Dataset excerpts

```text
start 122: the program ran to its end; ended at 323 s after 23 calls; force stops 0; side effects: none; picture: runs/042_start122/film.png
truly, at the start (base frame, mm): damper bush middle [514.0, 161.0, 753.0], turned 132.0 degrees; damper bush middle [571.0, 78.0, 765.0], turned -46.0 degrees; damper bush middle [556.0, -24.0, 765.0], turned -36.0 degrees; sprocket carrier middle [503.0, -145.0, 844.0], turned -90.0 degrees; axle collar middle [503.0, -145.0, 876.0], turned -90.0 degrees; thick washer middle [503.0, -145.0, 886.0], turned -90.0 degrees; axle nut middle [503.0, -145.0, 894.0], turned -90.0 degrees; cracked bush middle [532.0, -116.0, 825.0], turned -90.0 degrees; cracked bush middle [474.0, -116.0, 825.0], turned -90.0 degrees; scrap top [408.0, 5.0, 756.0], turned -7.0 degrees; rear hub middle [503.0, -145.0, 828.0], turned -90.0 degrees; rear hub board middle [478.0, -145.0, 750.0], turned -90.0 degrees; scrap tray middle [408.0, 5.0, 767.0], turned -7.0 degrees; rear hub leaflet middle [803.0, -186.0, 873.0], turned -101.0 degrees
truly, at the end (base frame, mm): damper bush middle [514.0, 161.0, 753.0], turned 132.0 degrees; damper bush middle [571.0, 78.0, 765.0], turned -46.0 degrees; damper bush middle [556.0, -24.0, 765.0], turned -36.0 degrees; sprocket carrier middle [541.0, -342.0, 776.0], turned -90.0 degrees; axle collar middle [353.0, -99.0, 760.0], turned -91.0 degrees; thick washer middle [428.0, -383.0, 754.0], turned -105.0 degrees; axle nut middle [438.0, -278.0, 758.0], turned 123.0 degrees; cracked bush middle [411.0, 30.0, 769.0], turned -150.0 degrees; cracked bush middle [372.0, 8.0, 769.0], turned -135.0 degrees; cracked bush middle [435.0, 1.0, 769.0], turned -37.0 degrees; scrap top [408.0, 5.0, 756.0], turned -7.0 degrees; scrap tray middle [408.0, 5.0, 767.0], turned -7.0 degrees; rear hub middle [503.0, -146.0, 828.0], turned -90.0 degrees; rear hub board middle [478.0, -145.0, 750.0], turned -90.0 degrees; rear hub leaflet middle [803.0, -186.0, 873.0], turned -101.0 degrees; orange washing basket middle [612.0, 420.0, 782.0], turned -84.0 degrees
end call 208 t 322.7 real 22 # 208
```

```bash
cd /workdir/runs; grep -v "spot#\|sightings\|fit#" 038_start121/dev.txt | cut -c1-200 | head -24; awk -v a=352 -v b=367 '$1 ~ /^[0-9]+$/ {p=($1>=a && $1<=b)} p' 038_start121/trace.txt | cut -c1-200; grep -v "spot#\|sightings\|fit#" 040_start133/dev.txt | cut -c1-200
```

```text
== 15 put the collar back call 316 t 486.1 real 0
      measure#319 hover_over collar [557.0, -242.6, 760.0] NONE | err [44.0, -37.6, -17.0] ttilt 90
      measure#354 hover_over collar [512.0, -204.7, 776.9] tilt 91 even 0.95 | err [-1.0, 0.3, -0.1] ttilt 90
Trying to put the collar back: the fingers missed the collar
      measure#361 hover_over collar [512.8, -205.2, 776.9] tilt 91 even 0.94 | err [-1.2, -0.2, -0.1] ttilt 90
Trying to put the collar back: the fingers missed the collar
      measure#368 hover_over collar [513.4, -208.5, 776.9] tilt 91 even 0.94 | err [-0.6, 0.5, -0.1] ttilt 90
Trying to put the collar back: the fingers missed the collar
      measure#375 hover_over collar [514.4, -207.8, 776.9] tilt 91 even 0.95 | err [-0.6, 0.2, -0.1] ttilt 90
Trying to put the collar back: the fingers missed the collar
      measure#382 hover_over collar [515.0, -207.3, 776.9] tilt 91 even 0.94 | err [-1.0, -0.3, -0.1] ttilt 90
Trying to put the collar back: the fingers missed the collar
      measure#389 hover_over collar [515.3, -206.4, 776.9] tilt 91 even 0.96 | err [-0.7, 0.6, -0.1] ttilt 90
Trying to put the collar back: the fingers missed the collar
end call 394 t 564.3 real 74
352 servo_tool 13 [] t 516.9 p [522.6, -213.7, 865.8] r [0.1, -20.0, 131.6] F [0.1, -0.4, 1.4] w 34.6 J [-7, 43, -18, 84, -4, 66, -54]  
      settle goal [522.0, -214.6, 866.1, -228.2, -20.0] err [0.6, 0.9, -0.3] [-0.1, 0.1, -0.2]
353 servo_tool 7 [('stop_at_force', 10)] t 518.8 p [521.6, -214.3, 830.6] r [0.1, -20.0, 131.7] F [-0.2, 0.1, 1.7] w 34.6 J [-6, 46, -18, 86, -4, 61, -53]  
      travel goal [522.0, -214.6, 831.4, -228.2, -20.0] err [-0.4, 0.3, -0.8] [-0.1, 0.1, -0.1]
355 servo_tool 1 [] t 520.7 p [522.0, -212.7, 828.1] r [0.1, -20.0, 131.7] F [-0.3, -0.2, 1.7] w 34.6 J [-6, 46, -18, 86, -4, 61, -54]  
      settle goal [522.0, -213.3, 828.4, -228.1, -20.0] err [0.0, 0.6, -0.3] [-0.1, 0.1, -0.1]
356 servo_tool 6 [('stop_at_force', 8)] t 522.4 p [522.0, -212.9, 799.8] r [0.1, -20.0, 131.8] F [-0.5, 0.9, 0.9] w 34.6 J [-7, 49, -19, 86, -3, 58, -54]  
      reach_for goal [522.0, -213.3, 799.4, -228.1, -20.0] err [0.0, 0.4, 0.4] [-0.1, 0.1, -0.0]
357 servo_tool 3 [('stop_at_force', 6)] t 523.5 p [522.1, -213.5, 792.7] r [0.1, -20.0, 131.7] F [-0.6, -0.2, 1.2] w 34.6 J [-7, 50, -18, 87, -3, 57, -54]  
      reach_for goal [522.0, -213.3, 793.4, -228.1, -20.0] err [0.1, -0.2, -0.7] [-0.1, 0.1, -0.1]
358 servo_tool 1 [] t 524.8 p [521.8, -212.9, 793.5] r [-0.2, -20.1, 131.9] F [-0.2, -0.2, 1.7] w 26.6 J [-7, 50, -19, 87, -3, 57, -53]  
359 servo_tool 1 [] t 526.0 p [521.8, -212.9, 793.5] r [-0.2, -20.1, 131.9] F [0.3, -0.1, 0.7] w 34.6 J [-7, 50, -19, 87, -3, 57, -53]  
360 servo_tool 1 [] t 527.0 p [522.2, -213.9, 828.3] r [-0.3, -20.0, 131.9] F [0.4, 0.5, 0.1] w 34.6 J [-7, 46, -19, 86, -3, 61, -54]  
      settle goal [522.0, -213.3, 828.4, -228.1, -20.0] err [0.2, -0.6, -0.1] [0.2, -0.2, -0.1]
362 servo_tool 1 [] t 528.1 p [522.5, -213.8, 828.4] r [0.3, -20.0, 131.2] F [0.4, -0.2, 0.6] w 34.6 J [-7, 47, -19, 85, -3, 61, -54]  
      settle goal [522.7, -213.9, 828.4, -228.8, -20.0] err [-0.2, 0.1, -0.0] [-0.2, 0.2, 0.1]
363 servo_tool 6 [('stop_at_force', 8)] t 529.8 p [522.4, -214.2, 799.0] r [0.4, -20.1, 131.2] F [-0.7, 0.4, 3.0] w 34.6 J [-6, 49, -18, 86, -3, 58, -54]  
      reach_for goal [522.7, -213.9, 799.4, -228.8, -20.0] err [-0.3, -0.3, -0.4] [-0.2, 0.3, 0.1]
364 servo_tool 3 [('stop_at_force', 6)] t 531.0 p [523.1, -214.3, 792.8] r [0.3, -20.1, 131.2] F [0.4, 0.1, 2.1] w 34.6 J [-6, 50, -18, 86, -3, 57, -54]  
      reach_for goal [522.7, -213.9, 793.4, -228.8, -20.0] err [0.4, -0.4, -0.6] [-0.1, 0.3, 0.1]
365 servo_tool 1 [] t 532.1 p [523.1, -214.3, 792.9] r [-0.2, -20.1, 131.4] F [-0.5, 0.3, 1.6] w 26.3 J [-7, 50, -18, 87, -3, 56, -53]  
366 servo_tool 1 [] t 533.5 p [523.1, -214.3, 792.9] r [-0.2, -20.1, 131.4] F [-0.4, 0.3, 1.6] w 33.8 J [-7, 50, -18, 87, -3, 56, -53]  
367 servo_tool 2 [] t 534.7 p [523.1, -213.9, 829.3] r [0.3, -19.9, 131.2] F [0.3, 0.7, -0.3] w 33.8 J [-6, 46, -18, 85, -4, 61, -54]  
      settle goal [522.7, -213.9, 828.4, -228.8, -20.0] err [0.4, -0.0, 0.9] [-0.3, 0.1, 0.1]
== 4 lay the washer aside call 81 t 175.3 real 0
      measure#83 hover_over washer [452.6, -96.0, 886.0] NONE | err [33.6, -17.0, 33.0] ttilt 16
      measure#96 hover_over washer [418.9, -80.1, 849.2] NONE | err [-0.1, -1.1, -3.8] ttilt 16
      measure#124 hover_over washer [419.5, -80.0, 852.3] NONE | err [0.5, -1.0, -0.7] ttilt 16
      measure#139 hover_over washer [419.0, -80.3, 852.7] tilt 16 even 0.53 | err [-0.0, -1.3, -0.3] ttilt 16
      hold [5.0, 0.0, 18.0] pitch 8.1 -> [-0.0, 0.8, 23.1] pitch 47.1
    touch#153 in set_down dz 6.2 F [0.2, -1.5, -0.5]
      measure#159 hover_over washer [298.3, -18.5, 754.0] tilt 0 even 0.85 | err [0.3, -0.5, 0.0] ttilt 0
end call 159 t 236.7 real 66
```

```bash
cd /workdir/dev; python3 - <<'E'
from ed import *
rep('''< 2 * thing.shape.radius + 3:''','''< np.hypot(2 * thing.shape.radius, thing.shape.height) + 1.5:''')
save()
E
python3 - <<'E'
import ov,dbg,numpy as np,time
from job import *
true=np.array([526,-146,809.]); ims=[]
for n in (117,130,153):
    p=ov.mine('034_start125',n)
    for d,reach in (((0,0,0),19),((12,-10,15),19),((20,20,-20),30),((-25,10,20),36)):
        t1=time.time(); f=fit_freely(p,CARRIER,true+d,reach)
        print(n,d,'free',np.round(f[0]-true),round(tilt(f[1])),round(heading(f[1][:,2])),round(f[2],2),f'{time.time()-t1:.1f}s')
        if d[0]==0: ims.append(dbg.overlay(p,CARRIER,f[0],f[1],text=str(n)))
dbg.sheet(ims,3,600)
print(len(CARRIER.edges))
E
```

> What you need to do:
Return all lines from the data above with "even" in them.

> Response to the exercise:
      measure#354 hover_over collar [512.0, -204.7, 776.9] tilt 91 even 0.95 | err [-1.0, 0.3, -0.1] ttilt 90
      measure#361 hover_over collar [512.8, -205.2, 776.9] tilt 91 even 0.94 | err [-1.2, -0.2, -0.1] ttilt 90
      measure#368 hover_over collar [513.4, -208.5, 776.9] tilt 91 even 0.94 | err [-0.6, 0.5, -0.1] ttilt 90
      measure#375 hover_over collar [514.4, -207.8, 776.9] tilt 91 even 0.95 | err [-0.6, 0.2, -0.1] ttilt 90
      measure#382 hover_over collar [515.0, -207.3, 776.9] tilt 91 even 0.94 | err [-1.0, -0.3, -0.1] ttilt 90
      measure#389 hover_over collar [515.3, -206.4, 776.9] tilt 91 even 0.96 | err [-0.7, 0.6, -0.1] ttilt 90
      measure#139 hover_over washer [419.0, -80.3, 852.7] tilt 16 even 0.53 | err [-0.0, -1.3, -0.3] ttilt 16
      measure#159 hover_over washer [298.3, -18.5, 754.0] tilt 0 even 0.85 | err [0.3, -0.5, 0.0] ttilt 0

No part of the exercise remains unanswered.